Malaysia's Abandoned Tropical Paradise
Pulau Bidong, Malaysia.
Bidong was once the most densely populated place on earth.
Now, just three people remain.
A few locations may come to mind when you think of the world's most densely populated places.
Hong Kong is up there. Manhattan, perhaps. Male, the Maldives' island capital, or the fuvelas of Rio de Janeiro are contenders.
Less would cite Pulau Bidong, a tiny island off Malaysia's north-east coast that, at least momentarily in 1979, laid claim to that title.
As the South Vietnamese began to lose the Vietnam war in the mid-1970s, hundreds of thousands of Vietnamese fled persecution, with the exodus only slowing in the early 1990s.
By then, according to the New York Times, some 800,000 Vietnamese had fled the country. It was one of the largest mass migrations in modern history, and placed an enormous strain on neighbouring countries, who had to quickly respond to ceaseless tides of hungry, desperate people arriving on their shores.
Nowhere was this phenomenon more acutely felt than in north-east Malaysia, where over a quarter of a million refugees arrived. And most of those who made it to Malaysia were quickly relocated to Bidong Island, a small 1 square kilometer mountain jutting its peak out of the South China Sea.
Some Vietnamese spent years on Bidong before being eventually resettled in third countries. By 1991, the last of the refugees left and the Malaysian authorities forbade access to the island, allowing mother nature to reclaim it, and all but destroy the evidence of its past.
Before & After
The island was thought to be the most densely populated place on earth in 1979, when it housed at least 40,000 people (though official signage at Bidong's jetty suggests the peak was over 60,000).
Screenshots from the 1979 ABC News dispatch by Jim Laurie, above, contrast significantly with the same locations on the island today.
An Island graveyard
Having met people in Sydney who passed through this island as children, I was determined to see Bidong while in Malaysia, so I made my way to the peninsular's east coast.
I departed the jetty of Merang, a small and quiet fishing village just 10 kilometers away from Bidong Island, early in the morning.
I was surprised to have charted a boat with two teenagers at the helm. And even more surprised when one of them introduced themselves to me as Rafael, hardly the most common name on the east of the Malay peninsular.
The boat ride was fast and bumpy. The waters were turquoise, but undulating, with the empty boat flying from sea to sea, landing heavily after each wave .
After 30 minutes on the empty ocean, we arrived at Bidong jetty.
My guides were somewhat confused as to why I was there. No one comes to the island anymore, save for a few Vietnamese who travel there to pay homage to their past. Some local fisherman plough the nearby waters, and some scientists working on coral preservation come occasionally.
The lack of human presence is immediately felt.
What were once were buildings are now just-surviving foundations overgrown with jungle. The endless graves the scatter the interior of the island suffer all the comes with inattention. Most graves are damaged. Some have, sadly, completely caved in on themselves.

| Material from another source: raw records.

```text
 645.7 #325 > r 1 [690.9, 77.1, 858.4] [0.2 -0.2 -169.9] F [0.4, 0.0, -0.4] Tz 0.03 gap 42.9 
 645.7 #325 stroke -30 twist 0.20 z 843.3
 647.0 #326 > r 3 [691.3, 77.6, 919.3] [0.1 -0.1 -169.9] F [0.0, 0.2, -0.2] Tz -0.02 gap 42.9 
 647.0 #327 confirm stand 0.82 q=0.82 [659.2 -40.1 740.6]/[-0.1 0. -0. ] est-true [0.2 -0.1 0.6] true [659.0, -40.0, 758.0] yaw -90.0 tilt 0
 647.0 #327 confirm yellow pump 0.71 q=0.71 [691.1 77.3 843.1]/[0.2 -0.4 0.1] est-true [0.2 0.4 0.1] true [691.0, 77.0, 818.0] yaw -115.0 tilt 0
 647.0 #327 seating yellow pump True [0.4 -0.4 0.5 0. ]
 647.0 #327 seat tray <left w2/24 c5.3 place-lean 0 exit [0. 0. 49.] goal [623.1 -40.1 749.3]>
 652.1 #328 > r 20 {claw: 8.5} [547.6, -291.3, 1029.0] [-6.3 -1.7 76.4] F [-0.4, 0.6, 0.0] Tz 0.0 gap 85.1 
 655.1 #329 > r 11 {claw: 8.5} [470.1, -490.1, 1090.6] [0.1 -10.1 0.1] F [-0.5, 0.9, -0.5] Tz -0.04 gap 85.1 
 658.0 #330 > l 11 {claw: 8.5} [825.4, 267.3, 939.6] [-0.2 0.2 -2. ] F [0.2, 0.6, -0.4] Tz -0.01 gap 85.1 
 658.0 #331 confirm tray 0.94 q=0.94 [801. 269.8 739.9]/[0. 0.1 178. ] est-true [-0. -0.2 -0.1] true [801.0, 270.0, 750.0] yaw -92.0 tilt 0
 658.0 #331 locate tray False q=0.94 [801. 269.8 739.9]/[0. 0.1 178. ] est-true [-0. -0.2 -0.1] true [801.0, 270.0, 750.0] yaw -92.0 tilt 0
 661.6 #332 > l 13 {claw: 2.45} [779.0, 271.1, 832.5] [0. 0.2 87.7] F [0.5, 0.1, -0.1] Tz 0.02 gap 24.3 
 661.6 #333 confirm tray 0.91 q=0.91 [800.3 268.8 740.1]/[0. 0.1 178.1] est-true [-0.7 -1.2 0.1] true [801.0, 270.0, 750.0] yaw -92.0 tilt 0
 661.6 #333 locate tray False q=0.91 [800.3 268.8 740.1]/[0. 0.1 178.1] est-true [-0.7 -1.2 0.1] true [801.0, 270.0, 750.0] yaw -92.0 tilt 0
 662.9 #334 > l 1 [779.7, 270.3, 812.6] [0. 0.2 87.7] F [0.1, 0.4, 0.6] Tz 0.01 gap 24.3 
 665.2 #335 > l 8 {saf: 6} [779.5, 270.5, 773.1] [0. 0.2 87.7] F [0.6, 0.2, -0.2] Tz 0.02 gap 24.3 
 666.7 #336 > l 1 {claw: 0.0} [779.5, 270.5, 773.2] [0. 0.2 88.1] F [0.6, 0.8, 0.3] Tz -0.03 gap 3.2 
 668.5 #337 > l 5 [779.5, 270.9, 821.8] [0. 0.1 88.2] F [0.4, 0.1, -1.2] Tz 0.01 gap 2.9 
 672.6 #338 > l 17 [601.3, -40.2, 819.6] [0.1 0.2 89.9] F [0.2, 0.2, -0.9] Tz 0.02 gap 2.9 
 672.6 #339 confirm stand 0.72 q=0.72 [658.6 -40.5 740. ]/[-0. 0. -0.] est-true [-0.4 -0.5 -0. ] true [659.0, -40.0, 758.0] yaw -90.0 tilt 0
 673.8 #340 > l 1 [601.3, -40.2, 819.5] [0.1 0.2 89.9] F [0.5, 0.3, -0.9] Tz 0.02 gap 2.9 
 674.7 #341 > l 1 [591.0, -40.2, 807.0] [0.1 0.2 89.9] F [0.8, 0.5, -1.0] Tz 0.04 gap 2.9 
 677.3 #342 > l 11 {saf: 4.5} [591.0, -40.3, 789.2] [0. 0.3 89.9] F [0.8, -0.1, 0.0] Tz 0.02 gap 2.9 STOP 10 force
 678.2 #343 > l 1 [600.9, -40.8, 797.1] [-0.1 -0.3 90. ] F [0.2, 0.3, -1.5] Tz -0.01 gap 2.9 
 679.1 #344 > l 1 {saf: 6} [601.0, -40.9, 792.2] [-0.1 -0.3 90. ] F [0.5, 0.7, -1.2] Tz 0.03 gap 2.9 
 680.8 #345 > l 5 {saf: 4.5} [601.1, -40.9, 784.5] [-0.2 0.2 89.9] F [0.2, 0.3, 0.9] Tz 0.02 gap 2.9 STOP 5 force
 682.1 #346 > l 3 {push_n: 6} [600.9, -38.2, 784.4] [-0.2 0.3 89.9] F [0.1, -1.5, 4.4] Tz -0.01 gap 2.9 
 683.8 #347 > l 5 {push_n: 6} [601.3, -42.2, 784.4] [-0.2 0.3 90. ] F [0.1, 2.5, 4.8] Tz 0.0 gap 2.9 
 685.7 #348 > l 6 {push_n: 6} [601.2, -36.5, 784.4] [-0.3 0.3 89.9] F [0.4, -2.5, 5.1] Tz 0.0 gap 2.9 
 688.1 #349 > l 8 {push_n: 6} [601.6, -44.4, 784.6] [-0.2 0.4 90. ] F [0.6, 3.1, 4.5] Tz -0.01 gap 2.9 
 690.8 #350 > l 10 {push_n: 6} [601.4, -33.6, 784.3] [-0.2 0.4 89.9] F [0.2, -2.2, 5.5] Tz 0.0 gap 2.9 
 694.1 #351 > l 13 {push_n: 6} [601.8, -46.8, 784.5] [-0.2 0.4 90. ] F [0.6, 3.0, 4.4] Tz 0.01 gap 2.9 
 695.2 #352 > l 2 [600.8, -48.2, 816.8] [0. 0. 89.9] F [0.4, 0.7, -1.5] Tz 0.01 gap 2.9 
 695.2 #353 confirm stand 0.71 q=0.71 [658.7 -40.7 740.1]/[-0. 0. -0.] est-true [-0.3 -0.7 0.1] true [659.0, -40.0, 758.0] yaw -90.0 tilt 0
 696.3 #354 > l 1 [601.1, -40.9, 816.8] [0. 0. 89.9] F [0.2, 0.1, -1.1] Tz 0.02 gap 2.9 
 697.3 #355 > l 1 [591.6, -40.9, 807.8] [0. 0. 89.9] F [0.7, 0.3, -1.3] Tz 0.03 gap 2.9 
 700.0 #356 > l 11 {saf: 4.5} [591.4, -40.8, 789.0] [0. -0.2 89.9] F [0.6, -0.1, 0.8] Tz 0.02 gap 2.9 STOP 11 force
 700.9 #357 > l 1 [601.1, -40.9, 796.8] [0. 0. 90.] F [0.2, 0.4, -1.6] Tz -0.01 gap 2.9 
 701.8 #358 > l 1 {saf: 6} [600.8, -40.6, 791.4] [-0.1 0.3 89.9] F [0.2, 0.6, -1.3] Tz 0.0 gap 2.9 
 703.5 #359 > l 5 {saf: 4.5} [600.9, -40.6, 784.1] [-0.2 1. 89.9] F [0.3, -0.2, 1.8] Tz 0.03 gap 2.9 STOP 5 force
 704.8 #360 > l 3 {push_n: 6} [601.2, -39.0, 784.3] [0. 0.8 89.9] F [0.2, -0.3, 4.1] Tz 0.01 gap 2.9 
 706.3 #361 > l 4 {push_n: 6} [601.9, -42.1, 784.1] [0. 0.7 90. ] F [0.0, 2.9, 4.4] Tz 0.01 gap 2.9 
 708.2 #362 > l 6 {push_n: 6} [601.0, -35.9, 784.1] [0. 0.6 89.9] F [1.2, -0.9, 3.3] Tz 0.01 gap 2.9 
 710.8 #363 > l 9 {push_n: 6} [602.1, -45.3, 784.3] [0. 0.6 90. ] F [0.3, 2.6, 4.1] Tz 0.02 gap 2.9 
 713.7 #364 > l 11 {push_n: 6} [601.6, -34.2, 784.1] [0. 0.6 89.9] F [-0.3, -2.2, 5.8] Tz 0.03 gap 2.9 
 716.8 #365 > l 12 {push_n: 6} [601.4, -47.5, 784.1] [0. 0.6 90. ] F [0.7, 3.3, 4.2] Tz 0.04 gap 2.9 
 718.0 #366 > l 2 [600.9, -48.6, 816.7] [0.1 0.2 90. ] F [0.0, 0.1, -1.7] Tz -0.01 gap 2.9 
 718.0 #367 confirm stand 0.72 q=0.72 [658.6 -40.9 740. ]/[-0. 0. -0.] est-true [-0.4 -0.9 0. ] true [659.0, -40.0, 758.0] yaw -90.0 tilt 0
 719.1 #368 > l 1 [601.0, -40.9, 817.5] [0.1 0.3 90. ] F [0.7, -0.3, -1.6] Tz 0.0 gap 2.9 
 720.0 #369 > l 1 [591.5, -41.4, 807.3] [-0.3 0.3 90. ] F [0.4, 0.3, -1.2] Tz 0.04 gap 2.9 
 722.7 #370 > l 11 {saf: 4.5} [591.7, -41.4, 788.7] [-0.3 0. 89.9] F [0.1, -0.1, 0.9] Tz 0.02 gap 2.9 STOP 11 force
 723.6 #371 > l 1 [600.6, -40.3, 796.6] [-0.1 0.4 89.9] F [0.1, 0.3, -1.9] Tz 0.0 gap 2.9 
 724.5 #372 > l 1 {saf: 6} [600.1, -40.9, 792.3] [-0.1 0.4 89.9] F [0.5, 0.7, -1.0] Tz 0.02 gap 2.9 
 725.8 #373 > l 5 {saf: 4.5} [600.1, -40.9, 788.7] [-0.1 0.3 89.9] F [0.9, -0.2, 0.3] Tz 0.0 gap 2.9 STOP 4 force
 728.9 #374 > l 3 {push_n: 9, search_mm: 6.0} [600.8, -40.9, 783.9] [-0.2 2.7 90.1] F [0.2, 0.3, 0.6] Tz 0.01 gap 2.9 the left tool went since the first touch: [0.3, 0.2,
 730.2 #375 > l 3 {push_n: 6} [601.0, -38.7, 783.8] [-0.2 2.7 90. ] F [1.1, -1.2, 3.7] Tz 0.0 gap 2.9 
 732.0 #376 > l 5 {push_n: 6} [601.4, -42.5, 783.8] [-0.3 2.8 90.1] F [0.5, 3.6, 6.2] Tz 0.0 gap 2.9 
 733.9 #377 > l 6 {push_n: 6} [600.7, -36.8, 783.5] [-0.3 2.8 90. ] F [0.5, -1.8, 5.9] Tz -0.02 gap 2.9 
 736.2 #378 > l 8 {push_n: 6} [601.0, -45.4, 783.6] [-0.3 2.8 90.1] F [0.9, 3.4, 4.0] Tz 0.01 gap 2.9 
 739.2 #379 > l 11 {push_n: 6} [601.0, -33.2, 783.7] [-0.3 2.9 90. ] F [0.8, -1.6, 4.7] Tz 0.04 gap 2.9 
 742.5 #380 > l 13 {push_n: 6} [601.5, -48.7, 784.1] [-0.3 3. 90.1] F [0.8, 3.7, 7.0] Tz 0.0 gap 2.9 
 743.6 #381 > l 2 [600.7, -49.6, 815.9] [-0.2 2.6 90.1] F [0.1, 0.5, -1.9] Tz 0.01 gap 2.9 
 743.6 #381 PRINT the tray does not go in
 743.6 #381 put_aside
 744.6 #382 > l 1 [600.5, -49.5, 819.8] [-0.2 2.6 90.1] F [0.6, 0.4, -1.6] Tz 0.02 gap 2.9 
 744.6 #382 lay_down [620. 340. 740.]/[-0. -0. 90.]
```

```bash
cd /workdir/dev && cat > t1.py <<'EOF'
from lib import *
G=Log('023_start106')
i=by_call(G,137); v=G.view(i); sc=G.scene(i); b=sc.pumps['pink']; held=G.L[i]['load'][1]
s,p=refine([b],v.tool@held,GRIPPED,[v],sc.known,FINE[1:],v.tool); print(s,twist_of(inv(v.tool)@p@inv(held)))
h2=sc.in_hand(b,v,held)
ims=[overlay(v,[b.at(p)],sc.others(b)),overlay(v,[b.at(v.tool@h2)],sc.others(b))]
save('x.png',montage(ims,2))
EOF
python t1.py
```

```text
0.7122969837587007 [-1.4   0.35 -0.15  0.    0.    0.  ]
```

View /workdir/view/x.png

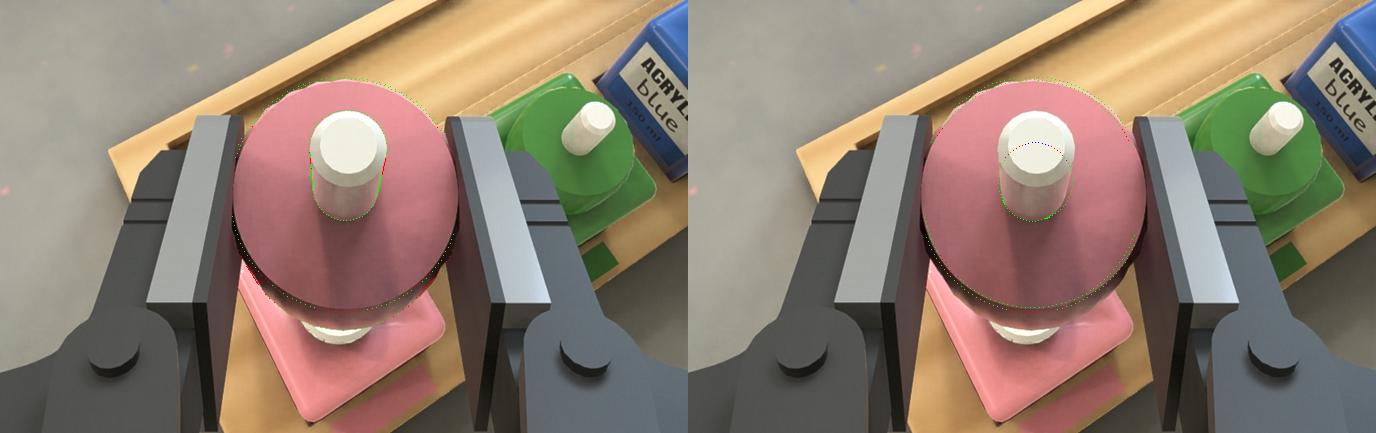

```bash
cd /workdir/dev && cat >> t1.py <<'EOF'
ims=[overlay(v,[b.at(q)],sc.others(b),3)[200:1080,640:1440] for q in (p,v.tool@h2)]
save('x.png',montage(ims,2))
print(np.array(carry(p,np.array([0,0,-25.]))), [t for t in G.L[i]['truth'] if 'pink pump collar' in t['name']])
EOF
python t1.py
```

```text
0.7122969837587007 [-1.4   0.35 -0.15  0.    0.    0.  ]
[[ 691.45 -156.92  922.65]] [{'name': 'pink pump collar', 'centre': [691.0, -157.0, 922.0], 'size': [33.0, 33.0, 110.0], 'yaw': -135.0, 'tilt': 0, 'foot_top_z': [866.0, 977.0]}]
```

Dozens of memorials, too, pay tribite to the generosity of local people. While Malaysia was strained by the presence of so many refugees, locals in Merang - the closest settlement to Bidong - reflect proudly on the way their community responded to the influx.
This otherwise sleepy, unknown town stood up when they needed to, providing food and water to the incoming arrivals. For those who survived the journey and made Bidong their home, an enormous sense of gratitude to the people of Malaysia is clear.
After a hike through the jungle, exploring the endless graves and memorials, we continued around to the island's east, where we met the island's few inhabitants.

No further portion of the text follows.